The U.S. had indicated that Trump will not sign the deal by the May 12 deadline unless it is rewritten. The time frame to renegotiate the terms of the pact is likely not realistic because of the current political climate, says David Hewitt, global head of oil and gas research for Credit Suisse, a Swiss investment bank.

“Uncertainty will be factored in global oil prices as we move toward that date as people speculate,” he says.

Another key date that could affect oil prices is the outcome of the targeted Venezuelan presidential election, which has been postponed once already. The country’s production and exploration of oil have slowed “significantly” since the last quarter and the looming question is whether Venezuela is “moving toward a tipping point” and what its effect would be on production, Hewitt says.
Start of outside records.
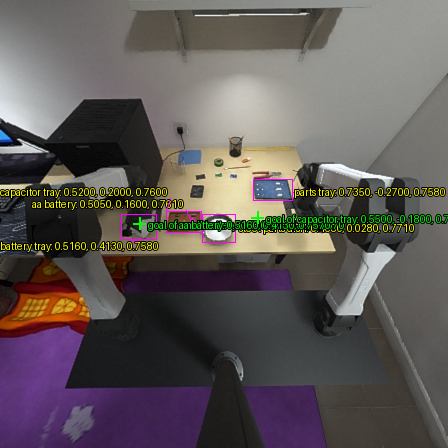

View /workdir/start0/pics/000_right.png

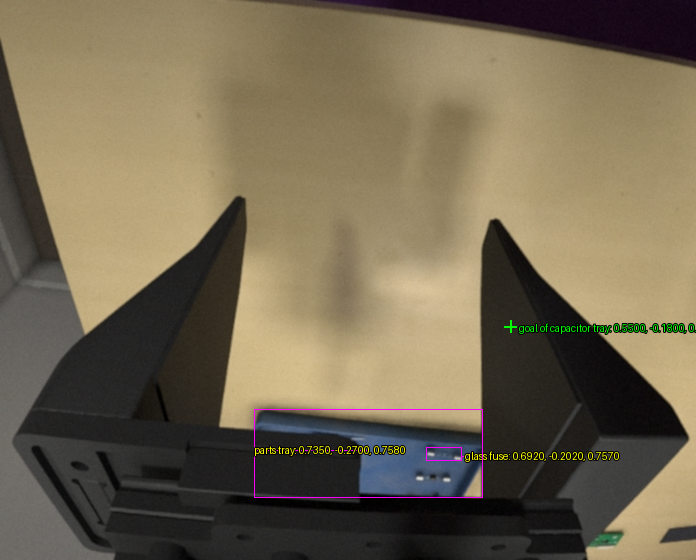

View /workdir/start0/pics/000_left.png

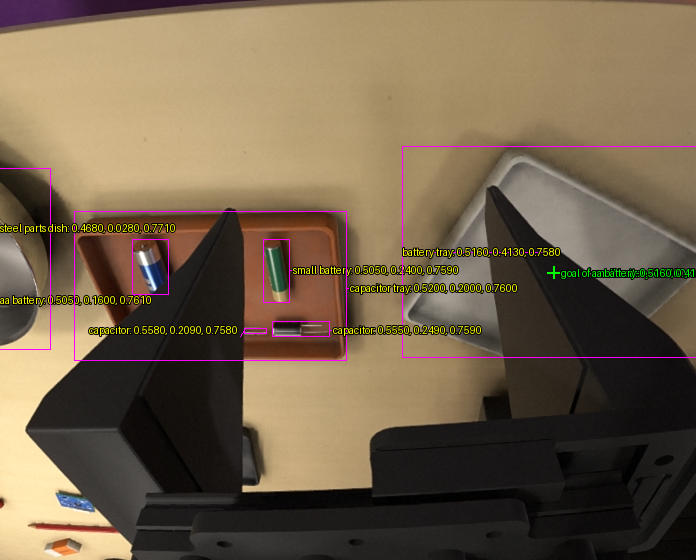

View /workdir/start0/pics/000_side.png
Both of the major geopolitical events in May would “skew expectations to the upside of crude,” he says.

The fundamentals in oil production, Saudi Aramco’s pending IPO along with the outcome of the Iran deal and Venezuela’s election are likely to push oil prices more to the “upside than the downside” in 2018, Hewitt says.
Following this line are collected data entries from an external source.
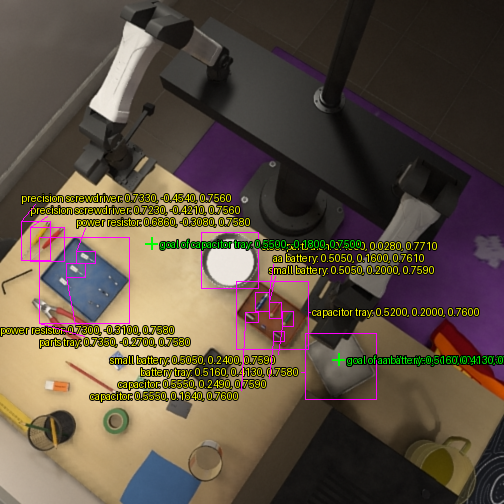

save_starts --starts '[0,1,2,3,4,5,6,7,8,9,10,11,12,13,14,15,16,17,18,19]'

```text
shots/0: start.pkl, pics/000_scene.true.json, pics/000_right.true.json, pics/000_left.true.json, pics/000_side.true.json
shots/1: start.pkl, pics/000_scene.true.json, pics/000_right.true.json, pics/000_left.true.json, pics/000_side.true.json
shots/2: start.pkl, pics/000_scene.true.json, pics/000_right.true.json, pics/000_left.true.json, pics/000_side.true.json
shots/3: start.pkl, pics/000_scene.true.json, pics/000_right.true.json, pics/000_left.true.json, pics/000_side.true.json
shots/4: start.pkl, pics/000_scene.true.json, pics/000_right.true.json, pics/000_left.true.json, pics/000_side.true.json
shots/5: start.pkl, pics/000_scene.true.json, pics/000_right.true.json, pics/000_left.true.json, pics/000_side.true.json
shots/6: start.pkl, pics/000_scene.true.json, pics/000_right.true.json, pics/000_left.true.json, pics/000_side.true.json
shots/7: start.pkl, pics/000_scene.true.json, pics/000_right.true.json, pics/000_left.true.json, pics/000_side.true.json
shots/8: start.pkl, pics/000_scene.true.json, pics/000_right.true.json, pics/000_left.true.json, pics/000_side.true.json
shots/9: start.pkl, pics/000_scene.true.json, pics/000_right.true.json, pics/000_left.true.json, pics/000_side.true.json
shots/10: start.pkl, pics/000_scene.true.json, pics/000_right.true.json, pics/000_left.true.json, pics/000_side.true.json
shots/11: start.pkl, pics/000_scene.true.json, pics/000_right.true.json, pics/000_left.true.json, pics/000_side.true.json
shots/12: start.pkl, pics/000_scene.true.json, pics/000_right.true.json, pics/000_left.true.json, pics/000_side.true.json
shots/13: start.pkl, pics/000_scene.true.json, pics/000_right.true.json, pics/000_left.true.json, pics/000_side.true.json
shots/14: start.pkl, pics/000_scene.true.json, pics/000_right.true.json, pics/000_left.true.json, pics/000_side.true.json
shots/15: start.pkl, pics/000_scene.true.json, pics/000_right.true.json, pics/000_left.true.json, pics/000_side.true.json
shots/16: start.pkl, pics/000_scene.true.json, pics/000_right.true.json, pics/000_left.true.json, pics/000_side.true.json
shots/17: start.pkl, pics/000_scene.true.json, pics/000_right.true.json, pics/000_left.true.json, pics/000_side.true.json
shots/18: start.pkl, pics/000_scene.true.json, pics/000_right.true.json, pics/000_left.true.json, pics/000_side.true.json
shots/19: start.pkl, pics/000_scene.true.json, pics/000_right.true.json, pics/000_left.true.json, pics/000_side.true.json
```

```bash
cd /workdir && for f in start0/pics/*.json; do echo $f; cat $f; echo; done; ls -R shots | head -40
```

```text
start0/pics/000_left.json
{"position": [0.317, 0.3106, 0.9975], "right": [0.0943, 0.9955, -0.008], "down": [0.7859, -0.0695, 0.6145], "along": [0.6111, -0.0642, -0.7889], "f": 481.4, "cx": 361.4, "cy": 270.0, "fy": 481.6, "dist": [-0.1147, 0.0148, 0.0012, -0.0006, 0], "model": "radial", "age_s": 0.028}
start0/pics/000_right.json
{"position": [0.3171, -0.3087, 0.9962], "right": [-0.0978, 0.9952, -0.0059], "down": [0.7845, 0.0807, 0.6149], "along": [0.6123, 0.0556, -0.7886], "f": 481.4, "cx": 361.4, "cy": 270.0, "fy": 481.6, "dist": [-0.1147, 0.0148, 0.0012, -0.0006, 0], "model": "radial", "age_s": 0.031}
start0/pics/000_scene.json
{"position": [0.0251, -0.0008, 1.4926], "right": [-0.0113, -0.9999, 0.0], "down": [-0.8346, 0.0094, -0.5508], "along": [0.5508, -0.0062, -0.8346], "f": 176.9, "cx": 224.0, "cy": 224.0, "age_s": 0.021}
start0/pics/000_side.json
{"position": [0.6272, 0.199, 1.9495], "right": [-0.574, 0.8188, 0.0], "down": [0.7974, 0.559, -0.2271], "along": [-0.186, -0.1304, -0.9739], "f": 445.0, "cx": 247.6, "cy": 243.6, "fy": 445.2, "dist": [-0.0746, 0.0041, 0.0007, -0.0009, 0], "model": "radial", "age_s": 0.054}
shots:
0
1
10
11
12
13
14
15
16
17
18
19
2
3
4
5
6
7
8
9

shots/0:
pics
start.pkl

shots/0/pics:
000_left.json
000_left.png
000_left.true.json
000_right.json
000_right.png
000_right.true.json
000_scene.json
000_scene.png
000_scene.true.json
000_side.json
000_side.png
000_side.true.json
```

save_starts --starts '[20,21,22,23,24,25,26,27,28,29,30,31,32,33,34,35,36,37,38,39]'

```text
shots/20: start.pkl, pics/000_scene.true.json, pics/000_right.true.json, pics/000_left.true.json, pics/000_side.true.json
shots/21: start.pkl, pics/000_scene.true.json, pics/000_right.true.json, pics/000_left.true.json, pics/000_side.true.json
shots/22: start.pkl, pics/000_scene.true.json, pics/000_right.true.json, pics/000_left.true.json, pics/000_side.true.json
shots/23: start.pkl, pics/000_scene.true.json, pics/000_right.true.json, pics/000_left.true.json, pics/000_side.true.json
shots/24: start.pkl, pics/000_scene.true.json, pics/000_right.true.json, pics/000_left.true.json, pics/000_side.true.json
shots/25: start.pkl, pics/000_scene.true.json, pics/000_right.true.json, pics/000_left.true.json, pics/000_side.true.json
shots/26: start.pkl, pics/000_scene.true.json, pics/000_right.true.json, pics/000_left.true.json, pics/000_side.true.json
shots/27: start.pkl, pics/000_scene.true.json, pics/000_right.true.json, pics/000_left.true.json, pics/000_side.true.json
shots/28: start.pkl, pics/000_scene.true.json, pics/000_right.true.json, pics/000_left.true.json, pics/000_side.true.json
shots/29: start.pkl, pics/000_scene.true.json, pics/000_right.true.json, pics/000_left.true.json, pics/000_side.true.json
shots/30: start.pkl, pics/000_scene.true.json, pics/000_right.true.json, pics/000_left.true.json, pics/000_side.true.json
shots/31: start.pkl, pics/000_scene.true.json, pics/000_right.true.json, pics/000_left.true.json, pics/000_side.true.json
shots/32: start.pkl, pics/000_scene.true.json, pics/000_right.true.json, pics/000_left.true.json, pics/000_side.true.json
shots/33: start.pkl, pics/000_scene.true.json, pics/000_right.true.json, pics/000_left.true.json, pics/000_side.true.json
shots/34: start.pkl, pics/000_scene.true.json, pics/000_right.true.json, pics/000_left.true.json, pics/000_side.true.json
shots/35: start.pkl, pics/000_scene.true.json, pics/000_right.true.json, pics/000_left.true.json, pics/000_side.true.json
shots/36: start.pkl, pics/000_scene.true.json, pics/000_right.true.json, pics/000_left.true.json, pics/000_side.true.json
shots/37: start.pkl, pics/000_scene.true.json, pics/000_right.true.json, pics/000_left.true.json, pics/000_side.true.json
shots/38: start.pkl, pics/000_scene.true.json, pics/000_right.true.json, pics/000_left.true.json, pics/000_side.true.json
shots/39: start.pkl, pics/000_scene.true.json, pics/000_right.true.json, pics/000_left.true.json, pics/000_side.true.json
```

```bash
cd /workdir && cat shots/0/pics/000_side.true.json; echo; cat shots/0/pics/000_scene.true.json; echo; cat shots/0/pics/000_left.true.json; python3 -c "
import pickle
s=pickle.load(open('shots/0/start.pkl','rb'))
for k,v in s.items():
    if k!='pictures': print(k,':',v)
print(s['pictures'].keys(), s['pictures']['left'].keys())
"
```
Prices are likely to remain relatively stable this year as America’s shale oil producers have emerged as the ‘swing’ suppliers in the global market, says Bernard Weinstein, associate director of the Maguire Energy Institute at Southern Methodist University’s Cox School of Business in Dallas.

“The U.S. is now exporting an average of 2 million barrels per day because the shale producers have great flexibility and the ability to ramp up production quickly,” he says.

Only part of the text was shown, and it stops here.